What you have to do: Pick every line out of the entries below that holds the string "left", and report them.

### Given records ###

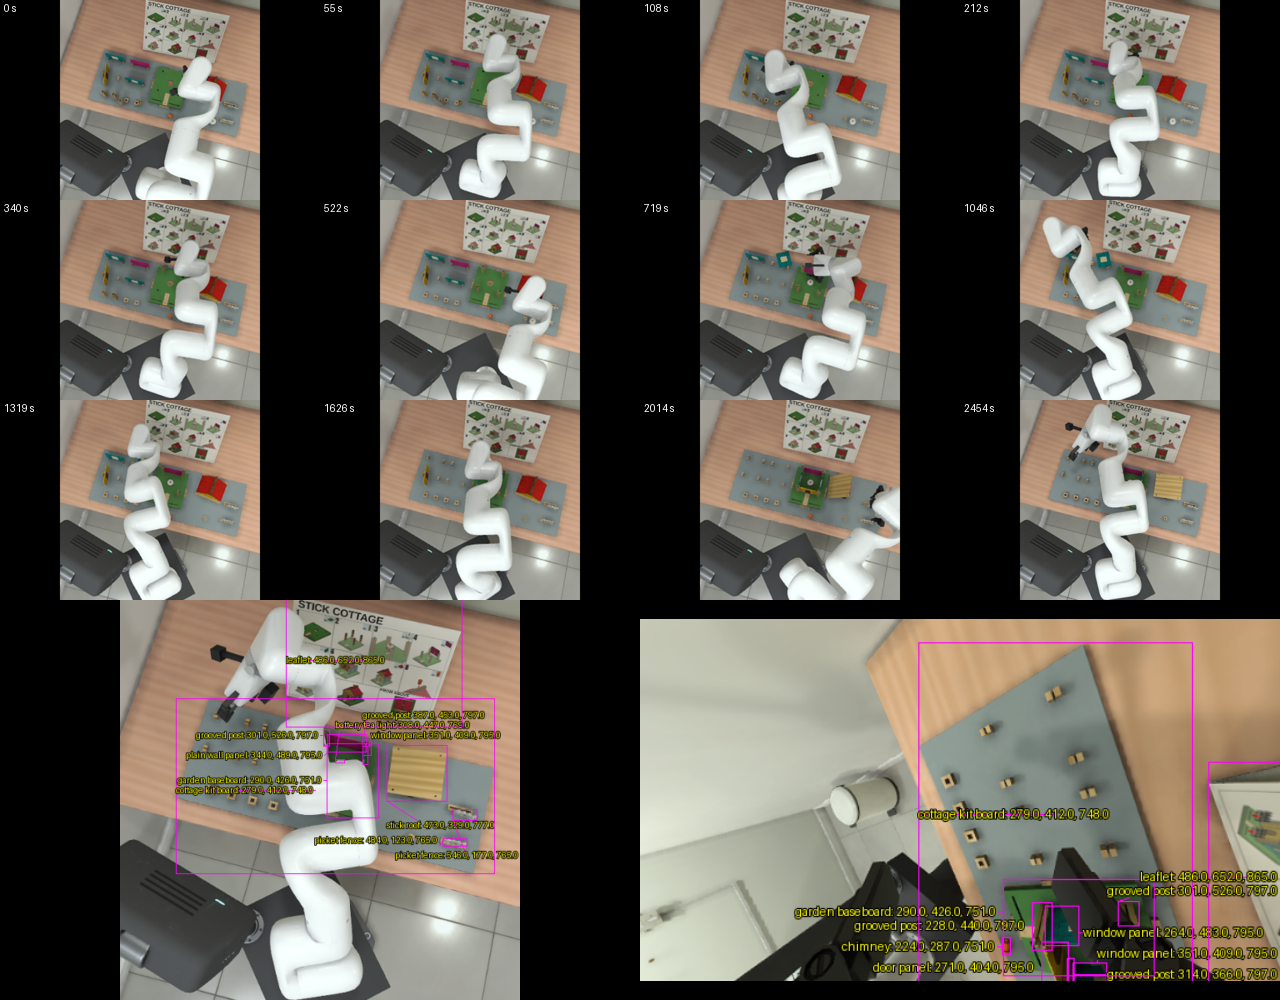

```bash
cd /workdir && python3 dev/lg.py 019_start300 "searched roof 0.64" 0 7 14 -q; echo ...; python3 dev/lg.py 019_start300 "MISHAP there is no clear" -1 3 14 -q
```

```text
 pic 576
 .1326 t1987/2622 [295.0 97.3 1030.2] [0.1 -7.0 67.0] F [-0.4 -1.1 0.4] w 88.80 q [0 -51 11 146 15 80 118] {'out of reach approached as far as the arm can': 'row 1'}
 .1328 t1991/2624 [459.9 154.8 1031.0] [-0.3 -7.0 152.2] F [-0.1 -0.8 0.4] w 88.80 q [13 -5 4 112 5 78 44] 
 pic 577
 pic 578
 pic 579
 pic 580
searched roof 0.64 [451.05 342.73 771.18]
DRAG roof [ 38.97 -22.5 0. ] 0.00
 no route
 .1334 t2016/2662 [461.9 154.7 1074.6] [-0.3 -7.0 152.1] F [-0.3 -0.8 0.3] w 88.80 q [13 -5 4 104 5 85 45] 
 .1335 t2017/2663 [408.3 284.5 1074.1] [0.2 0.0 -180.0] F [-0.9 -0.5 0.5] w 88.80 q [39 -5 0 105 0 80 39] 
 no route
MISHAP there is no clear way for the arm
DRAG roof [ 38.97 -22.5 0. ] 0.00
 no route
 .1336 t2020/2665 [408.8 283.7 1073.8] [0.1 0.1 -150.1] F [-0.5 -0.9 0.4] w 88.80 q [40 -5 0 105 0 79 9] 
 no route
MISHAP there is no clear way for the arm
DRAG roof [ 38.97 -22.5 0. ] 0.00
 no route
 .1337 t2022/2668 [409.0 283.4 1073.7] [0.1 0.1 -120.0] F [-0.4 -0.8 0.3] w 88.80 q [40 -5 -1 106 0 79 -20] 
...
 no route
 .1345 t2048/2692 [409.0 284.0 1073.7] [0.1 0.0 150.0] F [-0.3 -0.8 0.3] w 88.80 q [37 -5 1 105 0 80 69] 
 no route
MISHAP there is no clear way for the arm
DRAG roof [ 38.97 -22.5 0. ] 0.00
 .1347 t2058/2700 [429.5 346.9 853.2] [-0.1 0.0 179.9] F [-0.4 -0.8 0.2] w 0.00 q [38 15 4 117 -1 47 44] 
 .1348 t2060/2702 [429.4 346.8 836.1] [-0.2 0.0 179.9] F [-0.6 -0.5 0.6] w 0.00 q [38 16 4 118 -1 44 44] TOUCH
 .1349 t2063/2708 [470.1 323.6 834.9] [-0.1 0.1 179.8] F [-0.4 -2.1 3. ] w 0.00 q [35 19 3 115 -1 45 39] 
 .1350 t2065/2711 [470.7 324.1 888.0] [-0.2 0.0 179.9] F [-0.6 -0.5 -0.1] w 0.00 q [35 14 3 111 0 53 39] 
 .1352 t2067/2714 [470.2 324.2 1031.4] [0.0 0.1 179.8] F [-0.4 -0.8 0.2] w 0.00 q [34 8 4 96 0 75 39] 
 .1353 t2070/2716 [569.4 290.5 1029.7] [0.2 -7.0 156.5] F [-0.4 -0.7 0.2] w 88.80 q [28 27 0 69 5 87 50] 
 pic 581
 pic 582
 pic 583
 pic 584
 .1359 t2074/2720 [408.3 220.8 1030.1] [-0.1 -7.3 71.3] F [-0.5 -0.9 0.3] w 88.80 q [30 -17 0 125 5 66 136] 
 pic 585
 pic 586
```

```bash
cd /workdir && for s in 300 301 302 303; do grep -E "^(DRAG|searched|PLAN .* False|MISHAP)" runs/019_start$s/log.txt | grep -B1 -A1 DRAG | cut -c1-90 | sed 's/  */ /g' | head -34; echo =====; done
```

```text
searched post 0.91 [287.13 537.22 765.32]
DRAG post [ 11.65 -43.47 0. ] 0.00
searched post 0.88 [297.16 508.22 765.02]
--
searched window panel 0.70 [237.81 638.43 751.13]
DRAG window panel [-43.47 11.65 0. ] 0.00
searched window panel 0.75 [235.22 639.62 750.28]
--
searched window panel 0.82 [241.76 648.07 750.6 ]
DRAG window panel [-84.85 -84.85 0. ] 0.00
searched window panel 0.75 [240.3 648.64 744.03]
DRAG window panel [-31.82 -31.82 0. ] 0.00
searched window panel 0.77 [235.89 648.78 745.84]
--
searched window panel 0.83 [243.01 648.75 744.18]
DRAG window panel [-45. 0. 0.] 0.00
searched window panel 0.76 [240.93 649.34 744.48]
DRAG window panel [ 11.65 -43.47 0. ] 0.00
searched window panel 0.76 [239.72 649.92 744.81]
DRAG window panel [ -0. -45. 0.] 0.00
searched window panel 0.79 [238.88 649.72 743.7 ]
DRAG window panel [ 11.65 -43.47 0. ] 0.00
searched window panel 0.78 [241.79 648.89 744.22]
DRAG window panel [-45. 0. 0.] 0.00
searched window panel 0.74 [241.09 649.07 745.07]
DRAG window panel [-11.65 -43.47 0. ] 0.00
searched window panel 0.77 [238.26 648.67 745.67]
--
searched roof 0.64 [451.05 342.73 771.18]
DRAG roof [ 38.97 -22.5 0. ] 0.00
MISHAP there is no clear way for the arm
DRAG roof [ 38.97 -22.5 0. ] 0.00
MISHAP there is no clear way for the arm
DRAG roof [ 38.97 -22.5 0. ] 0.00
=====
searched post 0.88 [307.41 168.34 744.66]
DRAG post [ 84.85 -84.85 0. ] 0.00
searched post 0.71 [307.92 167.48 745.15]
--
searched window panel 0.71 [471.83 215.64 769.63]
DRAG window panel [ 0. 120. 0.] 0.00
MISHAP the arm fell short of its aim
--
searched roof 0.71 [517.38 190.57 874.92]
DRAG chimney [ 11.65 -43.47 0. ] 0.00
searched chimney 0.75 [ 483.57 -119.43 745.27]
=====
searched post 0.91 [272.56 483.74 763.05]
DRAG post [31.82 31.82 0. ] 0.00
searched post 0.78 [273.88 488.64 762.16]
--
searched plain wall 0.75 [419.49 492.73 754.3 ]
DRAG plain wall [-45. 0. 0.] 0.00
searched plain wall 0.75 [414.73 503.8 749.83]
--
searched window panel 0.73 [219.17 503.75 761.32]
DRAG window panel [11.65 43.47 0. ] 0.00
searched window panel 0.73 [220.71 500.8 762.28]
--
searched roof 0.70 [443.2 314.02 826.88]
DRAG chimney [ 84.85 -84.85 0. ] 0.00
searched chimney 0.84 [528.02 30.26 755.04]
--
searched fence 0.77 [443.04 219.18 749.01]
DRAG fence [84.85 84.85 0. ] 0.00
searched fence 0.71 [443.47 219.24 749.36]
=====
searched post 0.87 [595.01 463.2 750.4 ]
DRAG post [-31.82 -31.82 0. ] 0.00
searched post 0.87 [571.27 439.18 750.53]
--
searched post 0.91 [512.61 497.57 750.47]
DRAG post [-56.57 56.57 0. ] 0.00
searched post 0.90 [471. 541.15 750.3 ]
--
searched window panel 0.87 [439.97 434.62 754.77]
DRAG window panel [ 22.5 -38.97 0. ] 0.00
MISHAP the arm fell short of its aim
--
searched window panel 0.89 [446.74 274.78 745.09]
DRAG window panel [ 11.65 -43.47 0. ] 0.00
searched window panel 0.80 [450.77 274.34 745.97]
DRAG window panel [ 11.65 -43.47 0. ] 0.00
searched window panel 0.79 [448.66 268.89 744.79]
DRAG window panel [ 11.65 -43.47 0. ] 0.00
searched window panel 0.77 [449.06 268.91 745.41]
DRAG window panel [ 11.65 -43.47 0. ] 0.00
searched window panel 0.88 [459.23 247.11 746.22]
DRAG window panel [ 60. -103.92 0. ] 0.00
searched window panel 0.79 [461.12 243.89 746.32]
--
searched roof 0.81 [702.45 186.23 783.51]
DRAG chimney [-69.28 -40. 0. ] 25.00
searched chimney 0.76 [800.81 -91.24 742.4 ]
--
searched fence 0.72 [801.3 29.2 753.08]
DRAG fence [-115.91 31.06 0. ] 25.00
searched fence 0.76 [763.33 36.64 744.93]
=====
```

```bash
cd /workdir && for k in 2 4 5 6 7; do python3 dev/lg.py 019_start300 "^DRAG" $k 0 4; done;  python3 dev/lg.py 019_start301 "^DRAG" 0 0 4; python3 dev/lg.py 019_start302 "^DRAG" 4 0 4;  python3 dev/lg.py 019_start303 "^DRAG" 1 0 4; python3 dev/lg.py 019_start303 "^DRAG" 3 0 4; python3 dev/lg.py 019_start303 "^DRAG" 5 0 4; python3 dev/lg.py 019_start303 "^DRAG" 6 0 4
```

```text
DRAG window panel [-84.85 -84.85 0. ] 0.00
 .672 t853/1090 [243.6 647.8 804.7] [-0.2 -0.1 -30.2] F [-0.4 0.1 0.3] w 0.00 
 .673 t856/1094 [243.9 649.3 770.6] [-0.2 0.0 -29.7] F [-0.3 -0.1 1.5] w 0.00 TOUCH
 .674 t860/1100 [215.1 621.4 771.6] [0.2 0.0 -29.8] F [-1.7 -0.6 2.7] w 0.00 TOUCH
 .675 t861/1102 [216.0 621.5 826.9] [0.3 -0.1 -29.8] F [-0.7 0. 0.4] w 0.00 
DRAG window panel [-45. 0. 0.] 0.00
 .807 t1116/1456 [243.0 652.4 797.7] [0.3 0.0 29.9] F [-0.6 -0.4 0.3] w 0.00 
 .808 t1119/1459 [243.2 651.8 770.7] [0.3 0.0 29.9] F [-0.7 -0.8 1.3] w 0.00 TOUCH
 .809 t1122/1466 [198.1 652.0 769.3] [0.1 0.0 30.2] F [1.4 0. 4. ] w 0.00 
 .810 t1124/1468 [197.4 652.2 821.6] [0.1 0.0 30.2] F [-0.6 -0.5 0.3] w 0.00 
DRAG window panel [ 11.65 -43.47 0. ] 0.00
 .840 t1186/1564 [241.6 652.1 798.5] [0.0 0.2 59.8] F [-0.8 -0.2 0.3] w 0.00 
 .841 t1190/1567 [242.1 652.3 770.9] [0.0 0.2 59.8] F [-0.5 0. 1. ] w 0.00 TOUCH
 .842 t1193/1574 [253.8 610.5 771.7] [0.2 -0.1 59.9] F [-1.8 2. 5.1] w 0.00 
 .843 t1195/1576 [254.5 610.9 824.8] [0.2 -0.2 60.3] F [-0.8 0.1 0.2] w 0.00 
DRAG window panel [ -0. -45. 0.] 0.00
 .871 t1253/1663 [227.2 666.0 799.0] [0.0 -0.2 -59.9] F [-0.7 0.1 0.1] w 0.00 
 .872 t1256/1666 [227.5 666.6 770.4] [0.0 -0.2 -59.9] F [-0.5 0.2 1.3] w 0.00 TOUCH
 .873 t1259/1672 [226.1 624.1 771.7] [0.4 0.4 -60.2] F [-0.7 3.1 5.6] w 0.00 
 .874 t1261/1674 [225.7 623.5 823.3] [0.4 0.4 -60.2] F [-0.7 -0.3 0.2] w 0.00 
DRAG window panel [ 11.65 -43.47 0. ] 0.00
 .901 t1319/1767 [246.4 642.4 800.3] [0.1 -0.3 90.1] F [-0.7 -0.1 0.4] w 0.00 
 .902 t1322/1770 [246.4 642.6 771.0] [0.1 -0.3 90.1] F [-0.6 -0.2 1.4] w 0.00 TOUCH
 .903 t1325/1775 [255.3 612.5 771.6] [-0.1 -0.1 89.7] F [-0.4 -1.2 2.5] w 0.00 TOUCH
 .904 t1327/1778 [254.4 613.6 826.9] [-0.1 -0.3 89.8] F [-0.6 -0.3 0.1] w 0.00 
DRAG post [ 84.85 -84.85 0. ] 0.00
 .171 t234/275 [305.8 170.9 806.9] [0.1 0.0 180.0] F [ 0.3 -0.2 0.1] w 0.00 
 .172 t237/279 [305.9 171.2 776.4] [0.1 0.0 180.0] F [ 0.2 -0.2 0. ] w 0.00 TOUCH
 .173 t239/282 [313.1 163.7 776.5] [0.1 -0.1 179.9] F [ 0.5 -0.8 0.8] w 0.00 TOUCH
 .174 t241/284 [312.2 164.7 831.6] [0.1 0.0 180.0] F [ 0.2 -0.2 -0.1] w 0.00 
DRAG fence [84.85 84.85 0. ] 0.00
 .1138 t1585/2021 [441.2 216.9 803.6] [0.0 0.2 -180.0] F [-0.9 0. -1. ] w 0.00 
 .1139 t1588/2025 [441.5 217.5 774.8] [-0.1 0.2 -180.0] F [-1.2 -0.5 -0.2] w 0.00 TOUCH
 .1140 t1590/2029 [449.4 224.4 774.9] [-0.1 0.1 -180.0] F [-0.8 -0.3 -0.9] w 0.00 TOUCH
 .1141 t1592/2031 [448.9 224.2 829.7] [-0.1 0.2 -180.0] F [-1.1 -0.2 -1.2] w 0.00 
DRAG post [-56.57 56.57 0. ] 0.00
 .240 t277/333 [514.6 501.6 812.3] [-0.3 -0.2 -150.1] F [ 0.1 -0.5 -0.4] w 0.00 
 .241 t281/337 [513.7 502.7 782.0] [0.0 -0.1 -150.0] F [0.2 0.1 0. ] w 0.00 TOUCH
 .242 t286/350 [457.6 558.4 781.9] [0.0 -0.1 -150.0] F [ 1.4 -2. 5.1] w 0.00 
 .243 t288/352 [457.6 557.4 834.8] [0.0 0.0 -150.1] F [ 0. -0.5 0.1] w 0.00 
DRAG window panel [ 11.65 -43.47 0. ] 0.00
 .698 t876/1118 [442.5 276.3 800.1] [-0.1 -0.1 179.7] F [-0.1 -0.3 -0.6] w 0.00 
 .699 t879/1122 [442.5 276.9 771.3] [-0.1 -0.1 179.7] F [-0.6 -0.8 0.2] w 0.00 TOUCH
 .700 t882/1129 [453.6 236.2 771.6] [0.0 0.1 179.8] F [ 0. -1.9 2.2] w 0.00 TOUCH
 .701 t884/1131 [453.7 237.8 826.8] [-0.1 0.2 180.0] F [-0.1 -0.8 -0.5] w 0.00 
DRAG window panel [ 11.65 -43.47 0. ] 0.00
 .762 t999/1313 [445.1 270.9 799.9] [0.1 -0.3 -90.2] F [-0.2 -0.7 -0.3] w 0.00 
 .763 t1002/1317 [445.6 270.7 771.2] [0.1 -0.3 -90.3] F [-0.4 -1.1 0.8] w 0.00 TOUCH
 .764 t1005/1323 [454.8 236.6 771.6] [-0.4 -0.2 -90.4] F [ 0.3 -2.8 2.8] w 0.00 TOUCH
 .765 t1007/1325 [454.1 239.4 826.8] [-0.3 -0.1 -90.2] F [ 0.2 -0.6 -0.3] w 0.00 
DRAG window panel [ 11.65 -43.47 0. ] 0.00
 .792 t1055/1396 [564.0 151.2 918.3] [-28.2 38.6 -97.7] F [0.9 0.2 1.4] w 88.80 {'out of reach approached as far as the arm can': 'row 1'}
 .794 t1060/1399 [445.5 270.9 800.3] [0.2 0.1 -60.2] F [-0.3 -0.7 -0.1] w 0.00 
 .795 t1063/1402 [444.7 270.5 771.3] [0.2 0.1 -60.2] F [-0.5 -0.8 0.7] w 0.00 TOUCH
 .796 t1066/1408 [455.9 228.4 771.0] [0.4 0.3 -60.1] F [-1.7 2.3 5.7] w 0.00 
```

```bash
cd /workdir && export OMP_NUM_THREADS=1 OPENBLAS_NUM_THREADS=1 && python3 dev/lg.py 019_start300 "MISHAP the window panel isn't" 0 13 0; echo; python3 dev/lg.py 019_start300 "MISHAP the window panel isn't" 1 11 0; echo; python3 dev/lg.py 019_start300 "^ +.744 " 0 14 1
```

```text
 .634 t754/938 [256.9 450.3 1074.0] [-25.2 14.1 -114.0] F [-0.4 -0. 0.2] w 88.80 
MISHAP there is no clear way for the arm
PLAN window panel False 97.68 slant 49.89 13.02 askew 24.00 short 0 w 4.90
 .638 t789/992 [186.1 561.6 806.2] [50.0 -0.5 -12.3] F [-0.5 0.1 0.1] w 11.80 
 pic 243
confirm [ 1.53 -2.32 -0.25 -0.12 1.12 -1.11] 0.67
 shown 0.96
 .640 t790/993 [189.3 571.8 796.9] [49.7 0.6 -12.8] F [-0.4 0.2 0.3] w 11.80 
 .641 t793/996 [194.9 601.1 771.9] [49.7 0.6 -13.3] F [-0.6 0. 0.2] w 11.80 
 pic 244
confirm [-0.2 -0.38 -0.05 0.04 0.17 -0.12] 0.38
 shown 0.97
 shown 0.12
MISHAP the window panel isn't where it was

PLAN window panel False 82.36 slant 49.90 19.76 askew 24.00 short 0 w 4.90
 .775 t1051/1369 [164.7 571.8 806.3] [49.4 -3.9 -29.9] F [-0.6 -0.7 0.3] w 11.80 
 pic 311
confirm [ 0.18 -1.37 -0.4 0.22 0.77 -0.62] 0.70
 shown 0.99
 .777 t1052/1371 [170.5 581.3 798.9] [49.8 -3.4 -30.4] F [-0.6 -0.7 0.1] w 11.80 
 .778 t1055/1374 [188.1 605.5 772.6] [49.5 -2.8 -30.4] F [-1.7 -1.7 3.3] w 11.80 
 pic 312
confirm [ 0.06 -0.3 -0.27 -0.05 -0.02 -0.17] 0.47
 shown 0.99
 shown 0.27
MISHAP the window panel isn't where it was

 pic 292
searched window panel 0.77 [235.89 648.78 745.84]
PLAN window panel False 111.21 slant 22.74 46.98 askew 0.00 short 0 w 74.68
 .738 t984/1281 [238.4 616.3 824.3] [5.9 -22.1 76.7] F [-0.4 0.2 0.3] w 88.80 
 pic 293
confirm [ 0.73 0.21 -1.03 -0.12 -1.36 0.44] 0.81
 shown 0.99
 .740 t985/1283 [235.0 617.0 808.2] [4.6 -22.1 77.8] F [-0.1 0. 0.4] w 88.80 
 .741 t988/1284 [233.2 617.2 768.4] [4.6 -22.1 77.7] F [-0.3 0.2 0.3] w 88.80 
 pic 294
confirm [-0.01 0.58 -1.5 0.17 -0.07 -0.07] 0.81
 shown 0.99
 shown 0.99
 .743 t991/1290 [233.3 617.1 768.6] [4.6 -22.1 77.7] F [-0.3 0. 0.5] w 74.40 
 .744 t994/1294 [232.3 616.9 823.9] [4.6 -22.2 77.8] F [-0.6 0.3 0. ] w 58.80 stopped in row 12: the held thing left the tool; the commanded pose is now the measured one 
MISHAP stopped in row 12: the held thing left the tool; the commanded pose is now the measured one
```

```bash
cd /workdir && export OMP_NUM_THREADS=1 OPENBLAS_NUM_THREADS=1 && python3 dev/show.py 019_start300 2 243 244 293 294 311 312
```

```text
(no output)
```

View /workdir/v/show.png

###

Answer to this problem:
 .744 t994/1294 [232.3 616.9 823.9] [4.6 -22.2 77.8] F [-0.6 0.3 0. ] w 58.80 stopped in row 12: the held thing left the tool; the commanded pose is now the measured one 
MISHAP stopped in row 12: the held thing left the tool; the commanded pose is now the measured one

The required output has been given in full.